Gene de çevirmenin yer yer zihin okumak zorunda kalması kaçınılmaz, hem de Simondon’unki gibi bir zihni okumak… Simondon’u orijinalinden okuyanlar onun bazı kavramlarının barındırdığı belirsizlikle kendileri baş etmek durumunda. Çeviride ise bu iş çevirmene düşüyor ve yapacağı yanlış bir tercih literatürde zincirleme ilerleyen hatalara yol açabiliyor. Buna en bariz örnek olarak déphasage terimini vermek istiyorum.
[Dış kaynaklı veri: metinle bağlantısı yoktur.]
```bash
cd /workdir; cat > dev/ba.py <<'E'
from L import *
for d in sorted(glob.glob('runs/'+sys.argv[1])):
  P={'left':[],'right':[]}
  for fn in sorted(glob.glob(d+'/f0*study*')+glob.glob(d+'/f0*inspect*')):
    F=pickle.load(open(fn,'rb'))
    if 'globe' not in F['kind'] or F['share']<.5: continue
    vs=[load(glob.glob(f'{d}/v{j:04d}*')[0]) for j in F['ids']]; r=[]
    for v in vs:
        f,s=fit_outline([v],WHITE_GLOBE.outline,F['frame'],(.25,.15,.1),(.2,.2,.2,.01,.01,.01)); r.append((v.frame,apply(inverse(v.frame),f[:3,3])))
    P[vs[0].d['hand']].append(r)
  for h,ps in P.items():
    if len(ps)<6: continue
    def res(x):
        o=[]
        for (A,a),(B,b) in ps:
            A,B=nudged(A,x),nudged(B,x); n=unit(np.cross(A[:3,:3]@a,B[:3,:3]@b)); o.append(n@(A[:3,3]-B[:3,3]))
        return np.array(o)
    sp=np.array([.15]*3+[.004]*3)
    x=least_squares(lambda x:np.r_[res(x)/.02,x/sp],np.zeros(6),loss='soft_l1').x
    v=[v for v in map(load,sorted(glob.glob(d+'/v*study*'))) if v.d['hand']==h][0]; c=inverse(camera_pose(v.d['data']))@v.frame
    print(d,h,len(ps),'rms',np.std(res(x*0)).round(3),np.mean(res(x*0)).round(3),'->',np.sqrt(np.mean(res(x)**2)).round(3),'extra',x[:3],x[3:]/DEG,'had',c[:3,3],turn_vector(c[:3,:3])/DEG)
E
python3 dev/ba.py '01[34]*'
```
Çeşitli teknolojik alanlarda “faz kayması”, fizik ve kimyanın bazı alanlarında ise “faz ayrışması” (ya da “fazlara ayrışma”) anlamına gelebilen bu sözcüğü Simondon’un hangi anlamda kullandığını kestirmek aslında o kadar da zor değil: Simondon’un bireyleşme sürecini açıklarken kullandığı en temel metafor, düzgün bir kaptaki aşırı doygun bir çözeltinin en ufak bir tetikleyiciyle (Simondon’un tabiriyle söyleyecek olursak, bir “yapı tohumu” ile) karşılaşması sonucunda başlayan kristalleşmedir. Başlangıçtaki aşırı doygun çözelti birey öncesi metastabil, yani her türlü etkiye açık, duyarlı ve gerilim dolu durumu temsil eder. Sürecin sonunda ise kapta doygun çözelti halinde bir miktar sıvı ve onun içinde asılı katı haldeki kristal kalır; yani başlangıçta belli bir faza karşılık gelmeyen metastabil varlık iki farklı faza (maddenin iki farklı haline) ayrışmış olur. Maalesef, çeşitli İngilizce çeviriler ve orijinali İngilizce yazılmış metinlerde, özellikle de teknolojiye daha yakın duran çevirmen ve yazarların bağlamı göz ardı edip déphasage’ı otomatik olarak “faz kayması” diye yorumladıklarına tanık oluyoruz.
Kolaya kaçmak yerine bu ve benzeri bağlam inceliklerine dikkat eden ve gerektiğinde dipnotlarla okuru bilgilendiren Nehir Evin’in özenli çevirisinin Türkçe’de Simondon’un keşfediliş sürecine değerli bir katkıda bulunacağına inanıyorum.
Simondon’un doğumundan 100, anlaşılmamış bir düşünür olarak dünyadan sessizce ayrılışından 35 sene sonra, bildiğimiz yapıların, sistemlerin, paradigmaların giderek çözülüşüne tanık olduğumuz bir dönemin yarattığı metastabilitenin, insanlığa farklı bir yapı tohumunu kucaklayarak yepyeni bireyleşmelere yelken açma yetisi kazandırması umuduyla…
*Bu yazı, yayınevinin izni ile yayınlanmıştır.